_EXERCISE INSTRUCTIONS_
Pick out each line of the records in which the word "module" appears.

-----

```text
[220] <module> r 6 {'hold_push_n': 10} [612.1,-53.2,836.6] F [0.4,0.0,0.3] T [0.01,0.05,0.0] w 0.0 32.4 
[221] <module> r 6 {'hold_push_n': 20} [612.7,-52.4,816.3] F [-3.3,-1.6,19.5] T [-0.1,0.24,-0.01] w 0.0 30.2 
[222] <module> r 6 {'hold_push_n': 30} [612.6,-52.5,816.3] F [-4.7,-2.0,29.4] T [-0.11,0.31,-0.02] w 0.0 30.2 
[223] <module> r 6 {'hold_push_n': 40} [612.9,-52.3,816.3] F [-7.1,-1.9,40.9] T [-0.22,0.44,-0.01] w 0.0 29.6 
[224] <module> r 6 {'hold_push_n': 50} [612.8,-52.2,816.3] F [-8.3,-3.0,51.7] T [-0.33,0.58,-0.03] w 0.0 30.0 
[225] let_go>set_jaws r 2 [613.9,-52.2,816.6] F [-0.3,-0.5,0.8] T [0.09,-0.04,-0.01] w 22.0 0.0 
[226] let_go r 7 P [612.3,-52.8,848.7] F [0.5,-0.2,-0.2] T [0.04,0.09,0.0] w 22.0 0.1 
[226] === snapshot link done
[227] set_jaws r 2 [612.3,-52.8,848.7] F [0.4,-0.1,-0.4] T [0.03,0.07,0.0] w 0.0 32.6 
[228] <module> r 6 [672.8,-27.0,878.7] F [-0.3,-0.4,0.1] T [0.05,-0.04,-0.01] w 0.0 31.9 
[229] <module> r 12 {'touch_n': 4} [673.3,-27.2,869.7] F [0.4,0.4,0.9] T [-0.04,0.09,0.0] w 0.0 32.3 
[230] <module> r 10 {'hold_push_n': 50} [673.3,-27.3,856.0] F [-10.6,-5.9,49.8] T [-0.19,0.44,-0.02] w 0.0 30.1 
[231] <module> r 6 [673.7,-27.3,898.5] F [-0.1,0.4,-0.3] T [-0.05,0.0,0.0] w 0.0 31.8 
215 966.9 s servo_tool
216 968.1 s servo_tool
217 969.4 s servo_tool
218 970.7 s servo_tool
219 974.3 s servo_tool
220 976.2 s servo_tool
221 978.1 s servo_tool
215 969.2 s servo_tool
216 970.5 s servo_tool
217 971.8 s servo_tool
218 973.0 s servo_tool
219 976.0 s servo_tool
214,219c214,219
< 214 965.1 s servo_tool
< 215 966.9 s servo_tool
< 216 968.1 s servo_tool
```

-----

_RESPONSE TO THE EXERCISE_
[220] <module> r 6 {'hold_push_n': 10} [612.1,-53.2,836.6] F [0.4,0.0,0.3] T [0.01,0.05,0.0] w 0.0 32.4 
[221] <module> r 6 {'hold_push_n': 20} [612.7,-52.4,816.3] F [-3.3,-1.6,19.5] T [-0.1,0.24,-0.01] w 0.0 30.2 
[222] <module> r 6 {'hold_push_n': 30} [612.6,-52.5,816.3] F [-4.7,-2.0,29.4] T [-0.11,0.31,-0.02] w 0.0 30.2 
[223] <module> r 6 {'hold_push_n': 40} [612.9,-52.3,816.3] F [-7.1,-1.9,40.9] T [-0.22,0.44,-0.01] w 0.0 29.6 
[224] <module> r 6 {'hold_push_n': 50} [612.8,-52.2,816.3] F [-8.3,-3.0,51.7] T [-0.33,0.58,-0.03] w 0.0 30.0 
[228] <module> r 6 [672.8,-27.0,878.7] F [-0.3,-0.4,0.1] T [0.05,-0.04,-0.01] w 0.0 31.9 
[229] <module> r 12 {'touch_n': 4} [673.3,-27.2,869.7] F [0.4,0.4,0.9] T [-0.04,0.09,0.0] w 0.0 32.3 
[230] <module> r 10 {'hold_push_n': 50} [673.3,-27.3,856.0] F [-10.6,-5.9,49.8] T [-0.19,0.44,-0.02] w 0.0 30.1 
[231] <module> r 6 [673.7,-27.3,898.5] F [-0.1,0.4,-0.3] T [-0.05,0.0,0.0] w 0.0 31.8 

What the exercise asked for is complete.